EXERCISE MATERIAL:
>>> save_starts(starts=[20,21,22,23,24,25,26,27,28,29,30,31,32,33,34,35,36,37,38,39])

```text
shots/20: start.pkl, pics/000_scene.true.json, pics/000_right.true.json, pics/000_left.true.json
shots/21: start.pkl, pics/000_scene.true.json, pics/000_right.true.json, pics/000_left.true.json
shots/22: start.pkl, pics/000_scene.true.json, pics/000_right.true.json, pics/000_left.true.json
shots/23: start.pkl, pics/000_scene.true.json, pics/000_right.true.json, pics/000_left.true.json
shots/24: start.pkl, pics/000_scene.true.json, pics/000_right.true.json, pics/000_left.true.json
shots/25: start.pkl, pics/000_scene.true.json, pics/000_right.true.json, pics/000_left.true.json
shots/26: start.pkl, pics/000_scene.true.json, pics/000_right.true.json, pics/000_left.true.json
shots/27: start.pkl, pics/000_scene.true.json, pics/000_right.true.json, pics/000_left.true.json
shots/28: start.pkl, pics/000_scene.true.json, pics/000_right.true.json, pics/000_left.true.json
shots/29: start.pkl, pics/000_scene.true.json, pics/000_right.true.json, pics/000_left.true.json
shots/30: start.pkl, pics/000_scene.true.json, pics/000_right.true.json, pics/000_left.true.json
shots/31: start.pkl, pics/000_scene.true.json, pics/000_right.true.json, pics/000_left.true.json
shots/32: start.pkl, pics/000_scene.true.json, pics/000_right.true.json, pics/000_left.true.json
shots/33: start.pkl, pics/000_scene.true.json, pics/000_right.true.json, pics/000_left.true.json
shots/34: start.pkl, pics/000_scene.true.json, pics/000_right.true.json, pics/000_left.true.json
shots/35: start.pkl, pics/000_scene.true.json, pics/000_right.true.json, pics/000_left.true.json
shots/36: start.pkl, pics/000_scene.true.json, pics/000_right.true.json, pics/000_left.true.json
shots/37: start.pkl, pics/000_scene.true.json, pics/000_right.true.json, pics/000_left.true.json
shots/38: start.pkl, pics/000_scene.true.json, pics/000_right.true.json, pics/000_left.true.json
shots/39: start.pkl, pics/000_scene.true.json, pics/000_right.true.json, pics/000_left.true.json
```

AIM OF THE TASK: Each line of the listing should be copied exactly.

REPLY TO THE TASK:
>>> save_starts(starts=[20,21,22,23,24,25,26,27,28,29,30,31,32,33,34,35,36,37,38,39])

```text
shots/20: start.pkl, pics/000_scene.true.json, pics/000_right.true.json, pics/000_left.true.json
shots/21: start.pkl, pics/000_scene.true.json, pics/000_right.true.json, pics/000_left.true.json
shots/22: start.pkl, pics/000_scene.true.json, pics/000_right.true.json, pics/000_left.true.json
shots/23: start.pkl, pics/000_scene.true.json, pics/000_right.true.json, pics/000_left.true.json
shots/24: start.pkl, pics/000_scene.true.json, pics/000_right.true.json, pics/000_left.true.json
shots/25: start.pkl, pics/000_scene.true.json, pics/000_right.true.json, pics/000_left.true.json
shots/26: start.pkl, pics/000_scene.true.json, pics/000_right.true.json, pics/000_left.true.json
shots/27: start.pkl, pics/000_scene.true.json, pics/000_right.true.json, pics/000_left.true.json
shots/28: start.pkl, pics/000_scene.true.json, pics/000_right.true.json, pics/000_left.true.json
shots/29: start.pkl, pics/000_scene.true.json, pics/000_right.true.json, pics/000_left.true.json
shots/30: start.pkl, pics/000_scene.true.json, pics/000_right.true.json, pics/000_left.true.json
shots/31: start.pkl, pics/000_scene.true.json, pics/000_right.true.json, pics/000_left.true.json
shots/32: start.pkl, pics/000_scene.true.json, pics/000_right.true.json, pics/000_left.true.json
shots/33: start.pkl, pics/000_scene.true.json, pics/000_right.true.json, pics/000_left.true.json
shots/34: start.pkl, pics/000_scene.true.json, pics/000_right.true.json, pics/000_left.true.json
shots/35: start.pkl, pics/000_scene.true.json, pics/000_right.true.json, pics/000_left.true.json
shots/36: start.pkl, pics/000_scene.true.json, pics/000_right.true.json, pics/000_left.true.json
shots/37: start.pkl, pics/000_scene.true.json, pics/000_right.true.json, pics/000_left.true.json
shots/38: start.pkl, pics/000_scene.true.json, pics/000_right.true.json, pics/000_left.true.json
shots/39: start.pkl, pics/000_scene.true.json, pics/000_right.true.json, pics/000_left.true.json
```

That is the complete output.